Nor has cost effectiveness been shown. The study that professor Egger and colleagues used to support this claim was not actual patient data, but a Markov model and a “probabilistic sensitivity analysis” by Swiss economists. Their model had used secondary data and been based on assumptions that treating risk factors, namely weight loss for obesity, would result in longer life over standard care. In a meta-analysis by the same authors in the same issue of the International Journal of Public Health, they examined 13 studies of lifestyle interventions in obese patients lasting 1-3 years. They reported an average weight loss of 2.93kg, but no clinically meaningful change in health indices (cholesterols, fasting blood sugars or HbA1c, and blood pressures). The authors didn’t report any actual clinical outcomes or mortality data at all.

The MJA authors went on to describe how lifestyle medicine differs in orientation to conventional medical practice. “Exercise and nutrition are the penicillin of lifestyle medicine; psychology the ‘syringe’ through which these are delivered,” they said. From their book, they listed the most significant differences. Lifestyle medicine “treats lifestyle causes” and the “patient is required to make big changes,” with the “emphasis is on motivation and compliance.” Rather than doctors treating patients on a one-to-one basis, they said, in lifestyle medicine doctors act as a coordinator of a team of professionals.

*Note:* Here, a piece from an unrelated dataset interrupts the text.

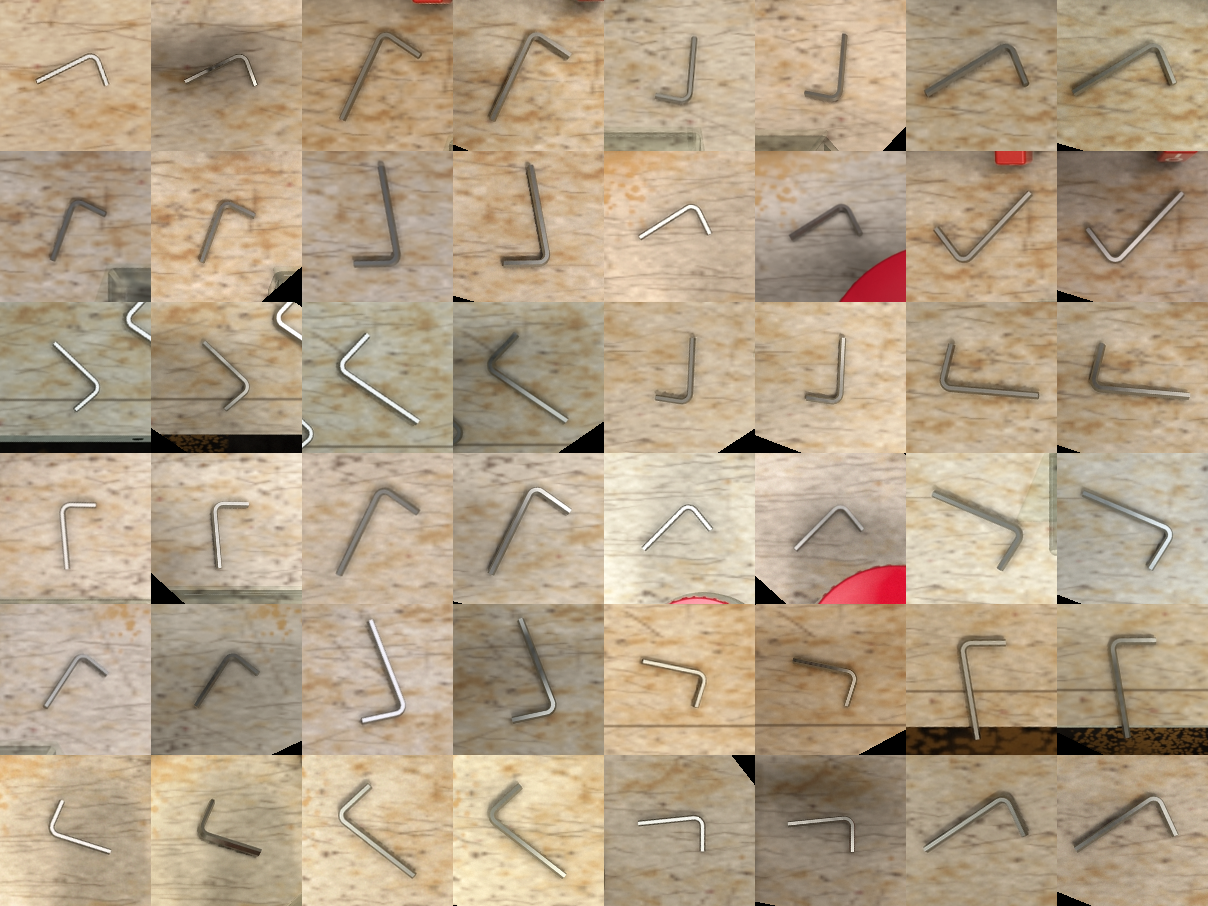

The ambit of lifestyle medicine includes the management of obesity, sleep, mood states (anxiety, depression), addictions, sexual behaviour, skin health, oral and auditory health, pain, iatrogenic illness, and many types of injury. Typically, each of these conditions requires the input of a specialist discipline (eg, a dietitian, an exercise physiologist, a psychologist). However, a new generation of graduates from multidisciplinary allied-health vocational programs now being offered at several universities will change this in the future. The availability of non-medical specialties reduces the involvement required of general practitioners, who often lack the time to personally provide these services to their patients.

They didn’t define the non-medical personnel who will reduce the need for doctors. Perhaps, it’s believed that having the right diet and lifestyle will mean 60-70% of us will never get old or sick and need doctors.